暮色像浸了水的宣纸,自东天泛起青灰的涟漪。檐角铜铃在晚风里轻吟,惊醒了趴在窗台的狸花猫。它竖起耳朵望向巷口,那里有卖麦芽糖的老伯推着木轮车经过,车辙碾过青石板的声响惊起几只流萤,银粉似的翅膀掠过我的砚台,在《兰亭序》的"永和九年"处投下转瞬即逝的阴影。父亲忽然开口:"你瞧这墨色,浓淡干湿全凭手腕的力道。"他枯瘦的手指划过砚台边缘,那些被时光磨平的棱角里,还嵌着当年我打翻墨瓶时溅上的朱砂。
子夜雨打芭蕉的声响最是清越。我常在此时搁下笔,看雨珠顺着瓦当的沟壑跌落,在青砖地上敲出细碎的清商。巷尾豆腐坊的油灯次第亮起,豆渣的香气混着雨气漫过窗棂。父亲说这叫"夜雨剪春韭",却总把"韭"字写成"韭"字,让我在《说文解字》里翻找半宿。他总爱用烟斗在桌面上画字,火星明灭间,"岁月"二字被烙得如同焦尾琴的断纹。
霜降后的第一场雪来得猝不及防。我伏案疾书时,忽然听见瓦片轻响,抬头只见父亲正踮脚清扫檐溜。他的白发沾了雪粒,在月光下泛着冷冽的银光。我忽然想起二十年前那个雪夜,也是这样仰头望着他清除冰锥,那时的他还能轻松跃上房梁。如今他扶着竹梯的双手微微发抖,却仍固执地要自己处理积雪。我放下笔走过去,接过他手中的竹帚,看雪片在我们交叠的指缝间簌簌坠落。
腊月里抄录《赤壁赋》至"寄蜉蝣于天地"句时,窗外传来唢呐声。父亲说这是隔壁王奶奶的忌日,纸钱在寒风中打着旋儿,像极了那年我折的纸船。
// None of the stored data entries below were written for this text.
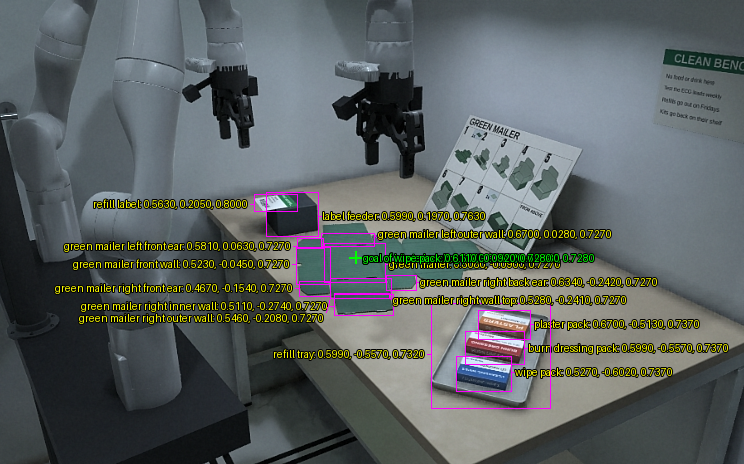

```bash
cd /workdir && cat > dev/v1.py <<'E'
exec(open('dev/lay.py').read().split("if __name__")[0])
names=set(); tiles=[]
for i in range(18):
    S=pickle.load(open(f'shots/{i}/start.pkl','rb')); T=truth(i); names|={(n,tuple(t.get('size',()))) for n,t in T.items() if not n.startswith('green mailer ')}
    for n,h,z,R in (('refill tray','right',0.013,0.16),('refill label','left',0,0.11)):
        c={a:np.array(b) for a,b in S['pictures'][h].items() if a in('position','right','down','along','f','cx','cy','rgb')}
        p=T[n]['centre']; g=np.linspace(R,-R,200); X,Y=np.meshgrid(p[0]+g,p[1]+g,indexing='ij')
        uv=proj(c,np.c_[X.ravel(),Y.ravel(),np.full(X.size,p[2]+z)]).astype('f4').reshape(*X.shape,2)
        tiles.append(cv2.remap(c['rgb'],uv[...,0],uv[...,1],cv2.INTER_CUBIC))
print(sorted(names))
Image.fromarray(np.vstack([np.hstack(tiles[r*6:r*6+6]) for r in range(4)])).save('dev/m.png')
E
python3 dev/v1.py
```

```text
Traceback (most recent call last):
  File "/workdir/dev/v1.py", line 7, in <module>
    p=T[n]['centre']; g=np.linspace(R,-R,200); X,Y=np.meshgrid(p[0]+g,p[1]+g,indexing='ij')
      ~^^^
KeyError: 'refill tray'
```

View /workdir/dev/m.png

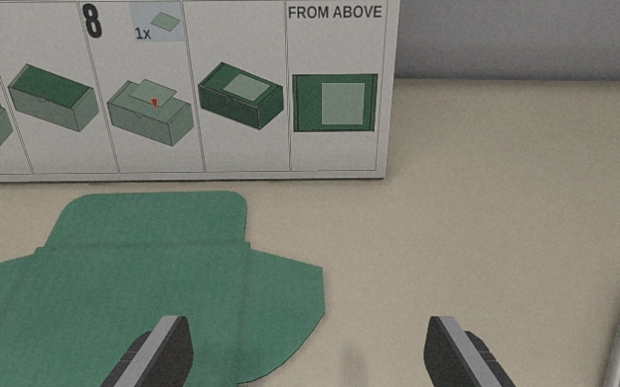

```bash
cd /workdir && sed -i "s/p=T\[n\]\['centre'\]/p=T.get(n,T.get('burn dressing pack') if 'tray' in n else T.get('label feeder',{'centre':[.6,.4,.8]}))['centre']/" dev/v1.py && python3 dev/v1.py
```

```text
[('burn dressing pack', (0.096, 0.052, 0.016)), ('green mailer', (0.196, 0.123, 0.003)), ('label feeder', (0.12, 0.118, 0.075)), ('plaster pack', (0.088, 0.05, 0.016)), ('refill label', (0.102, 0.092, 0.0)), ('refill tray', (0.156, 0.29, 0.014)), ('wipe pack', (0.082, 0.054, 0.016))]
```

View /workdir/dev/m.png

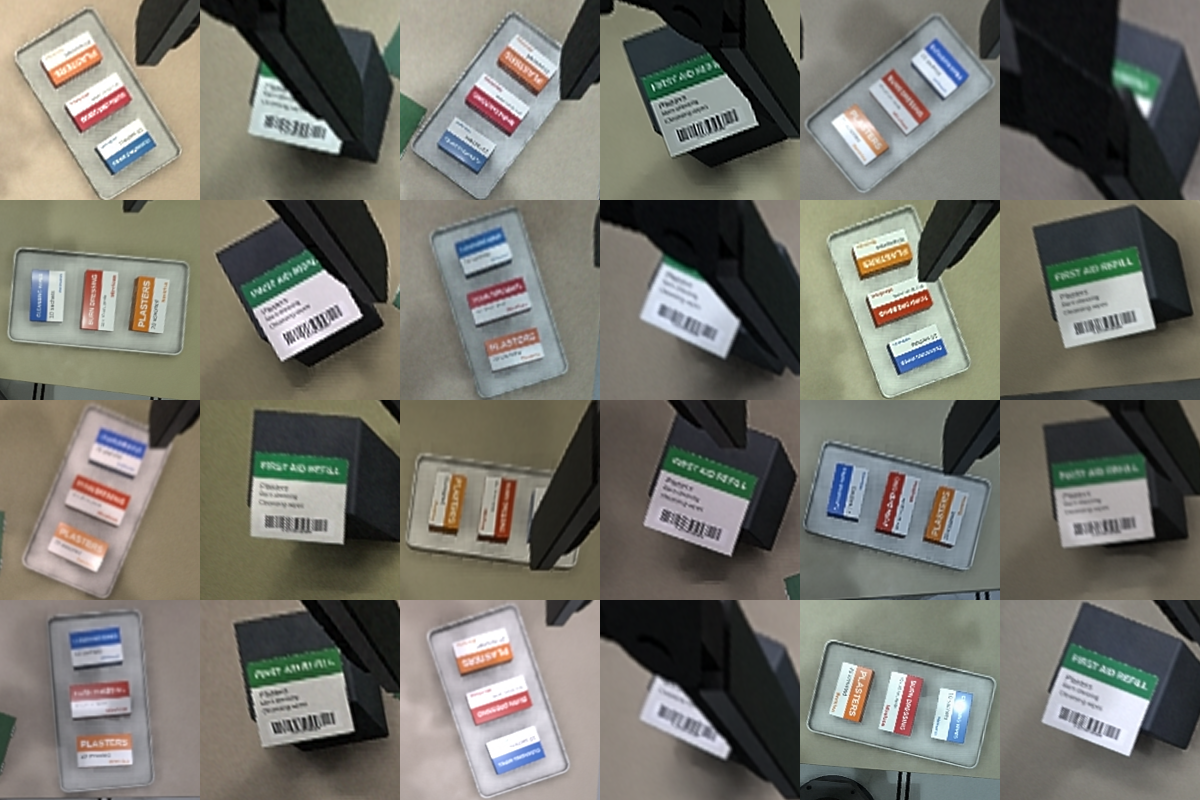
他忽然指着天际:"看见那颗最亮的星没有?那是你出生那夜,我许愿时指的北斗。"我仰头望去,发现星斗的位置竟与记忆中分毫不差。父亲从怀里掏出个蓝布包,里面裹着半块发硬的桂花糕——三十年前他哄我入睡时塞进我嘴里的,此刻糖霜已经与皱纹融为一体。
春分时节,父亲开始教我调墨。他说好的墨要"九分浓,一分清",就像人生该有九分执著,留一分余韵。我照着古法在砚池里研磨,松烟与胶香在月光下交织成茧。父亲用烟斗在砚台边沿刻下"不废江河万古流",墨迹未干就被夜露洇开,像极了我们父子间欲言又止的牵挂。他总说墨色最见人心,浓淡之间藏着多少未竟的故事,又沉淀着多少欲说还休的往事。
如今我常在夜深人静时翻开旧砚,看那些被时光浸润的痕迹。父亲留下的刻痕早已与木纹融为一体,就像我们共同走过的岁月,最终都成了砚台里沉淀的墨。每当笔锋触及纸面,总能听见竹帘外春蚕食叶的细响,那是岁月最温柔的絮语。墨香在宣纸上晕染开去,恍惚间又见父亲在藤椅里摇着蒲扇,扇面竹骨上的刻痕在月光下轻轻颤动。